The decision had forced Derrick out of the CONCACAF presidency race as the head of that organisation automatically becomes a FIFA vice president.
First Vice-President Cheney Joseph, the Grenada Football Association boss, tendered his resignation on April 12, a week after Derrick was said to have been confronted by members to stand down.
But more dramatically, Puerto Rico Football Association president, Eric Labrador, quit his position on the floor of the CFU congress.
Cochrane said he has received only one resignation to date.
“For it to be official, a correspondence has to be sent to us and that’s one. Two, neither of the gentlemen, on the floor, and when the Puerto Rico president who is a member of the Exco [Executive Committee], said he is resigning, he did not say anything about the president [of CFU] and the CAS ruling. In fact, he spoke more about the administration which I would say, affects my part of the business. He spoke about things being late and those kind of things,” the GS said.

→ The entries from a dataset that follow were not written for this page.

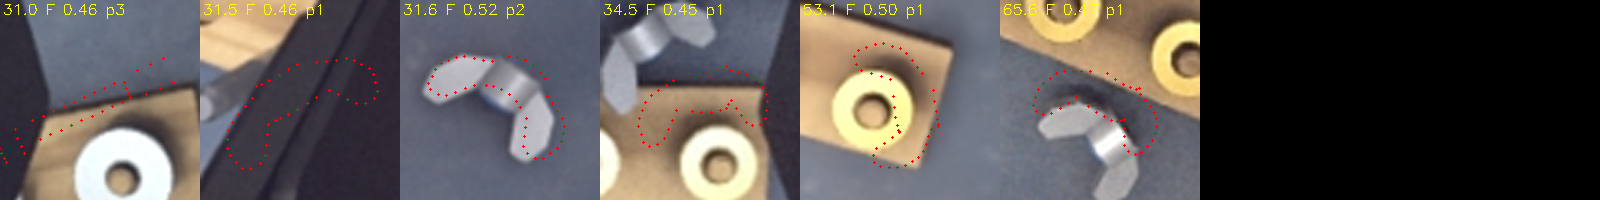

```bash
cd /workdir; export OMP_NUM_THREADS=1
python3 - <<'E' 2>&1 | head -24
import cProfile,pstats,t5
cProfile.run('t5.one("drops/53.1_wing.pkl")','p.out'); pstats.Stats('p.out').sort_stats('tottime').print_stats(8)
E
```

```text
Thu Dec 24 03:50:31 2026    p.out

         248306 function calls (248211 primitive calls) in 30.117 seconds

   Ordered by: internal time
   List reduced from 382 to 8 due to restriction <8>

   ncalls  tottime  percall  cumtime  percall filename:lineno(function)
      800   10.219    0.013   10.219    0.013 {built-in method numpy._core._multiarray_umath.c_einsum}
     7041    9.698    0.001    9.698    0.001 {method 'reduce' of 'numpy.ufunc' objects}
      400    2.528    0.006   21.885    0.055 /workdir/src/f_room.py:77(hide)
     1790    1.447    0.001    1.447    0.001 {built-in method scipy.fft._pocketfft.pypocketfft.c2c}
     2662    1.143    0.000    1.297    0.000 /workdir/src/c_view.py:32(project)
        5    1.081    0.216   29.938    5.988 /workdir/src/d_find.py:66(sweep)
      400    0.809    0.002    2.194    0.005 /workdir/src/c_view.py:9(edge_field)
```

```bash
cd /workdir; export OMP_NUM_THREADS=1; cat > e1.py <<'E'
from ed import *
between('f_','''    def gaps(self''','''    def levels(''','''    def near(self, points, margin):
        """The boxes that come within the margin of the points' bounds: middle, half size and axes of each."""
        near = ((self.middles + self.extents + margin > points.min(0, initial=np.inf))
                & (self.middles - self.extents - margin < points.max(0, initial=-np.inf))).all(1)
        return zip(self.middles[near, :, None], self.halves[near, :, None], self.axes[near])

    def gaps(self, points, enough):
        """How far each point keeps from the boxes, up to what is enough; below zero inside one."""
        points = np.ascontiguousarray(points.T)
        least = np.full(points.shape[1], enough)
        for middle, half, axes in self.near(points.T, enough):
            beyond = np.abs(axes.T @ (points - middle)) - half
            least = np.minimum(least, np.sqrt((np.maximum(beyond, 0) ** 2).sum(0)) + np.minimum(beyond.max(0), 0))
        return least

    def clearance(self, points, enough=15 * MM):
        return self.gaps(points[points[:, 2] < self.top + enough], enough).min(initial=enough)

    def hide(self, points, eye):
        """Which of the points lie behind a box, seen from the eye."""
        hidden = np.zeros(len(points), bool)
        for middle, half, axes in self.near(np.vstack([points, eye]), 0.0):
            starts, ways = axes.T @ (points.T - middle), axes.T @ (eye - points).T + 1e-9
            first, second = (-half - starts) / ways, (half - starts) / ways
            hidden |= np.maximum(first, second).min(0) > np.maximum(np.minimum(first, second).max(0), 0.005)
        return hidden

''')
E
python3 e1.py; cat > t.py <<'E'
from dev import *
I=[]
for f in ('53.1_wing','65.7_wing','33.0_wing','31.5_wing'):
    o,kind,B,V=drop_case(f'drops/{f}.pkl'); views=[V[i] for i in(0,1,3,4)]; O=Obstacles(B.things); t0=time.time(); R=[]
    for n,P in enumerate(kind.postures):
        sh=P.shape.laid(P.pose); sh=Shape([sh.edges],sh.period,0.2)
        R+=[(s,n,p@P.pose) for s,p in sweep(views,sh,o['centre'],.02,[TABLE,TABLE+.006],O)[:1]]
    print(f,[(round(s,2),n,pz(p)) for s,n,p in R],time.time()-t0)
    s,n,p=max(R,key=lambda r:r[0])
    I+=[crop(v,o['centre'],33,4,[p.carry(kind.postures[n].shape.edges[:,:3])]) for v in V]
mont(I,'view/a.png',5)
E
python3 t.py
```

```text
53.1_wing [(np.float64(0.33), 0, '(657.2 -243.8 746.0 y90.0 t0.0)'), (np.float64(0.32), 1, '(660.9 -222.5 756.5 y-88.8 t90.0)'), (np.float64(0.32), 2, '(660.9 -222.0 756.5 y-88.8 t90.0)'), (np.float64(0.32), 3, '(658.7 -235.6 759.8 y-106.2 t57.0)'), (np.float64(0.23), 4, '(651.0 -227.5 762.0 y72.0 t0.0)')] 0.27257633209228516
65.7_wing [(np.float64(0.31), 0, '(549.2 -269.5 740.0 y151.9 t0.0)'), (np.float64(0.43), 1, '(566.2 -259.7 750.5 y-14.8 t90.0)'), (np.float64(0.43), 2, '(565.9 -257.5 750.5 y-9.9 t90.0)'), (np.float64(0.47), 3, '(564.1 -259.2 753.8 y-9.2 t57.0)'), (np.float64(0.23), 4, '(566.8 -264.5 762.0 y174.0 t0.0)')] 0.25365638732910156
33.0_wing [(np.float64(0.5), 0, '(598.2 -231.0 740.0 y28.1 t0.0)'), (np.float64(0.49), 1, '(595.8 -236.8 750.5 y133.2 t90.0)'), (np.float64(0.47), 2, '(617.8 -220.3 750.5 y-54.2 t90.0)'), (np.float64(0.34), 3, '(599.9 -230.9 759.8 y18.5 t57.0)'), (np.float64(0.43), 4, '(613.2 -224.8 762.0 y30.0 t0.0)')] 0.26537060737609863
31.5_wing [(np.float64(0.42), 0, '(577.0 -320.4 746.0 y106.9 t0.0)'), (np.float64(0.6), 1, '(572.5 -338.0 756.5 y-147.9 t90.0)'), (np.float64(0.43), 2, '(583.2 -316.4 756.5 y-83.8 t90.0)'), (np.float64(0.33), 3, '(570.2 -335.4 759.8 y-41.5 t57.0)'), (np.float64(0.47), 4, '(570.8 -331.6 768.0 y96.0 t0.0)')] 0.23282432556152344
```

The matter in question, Cochrane added, was in fact addressed by Derrick during his presentation at last week’s congress.
“The president would have spoken and in his address to the congress he would have spoken to the matter but there were no further questions … he did give the position of what the ruling was about, what transpired and how he felt in relation to that matter,” he said.
In 2011, Derrick had received a reprimand by the FIFA Ethics Committee in relation to a wide-ranging bribery investigation of Caribbean football officials during the run-up to the FIFA presidential election of that year.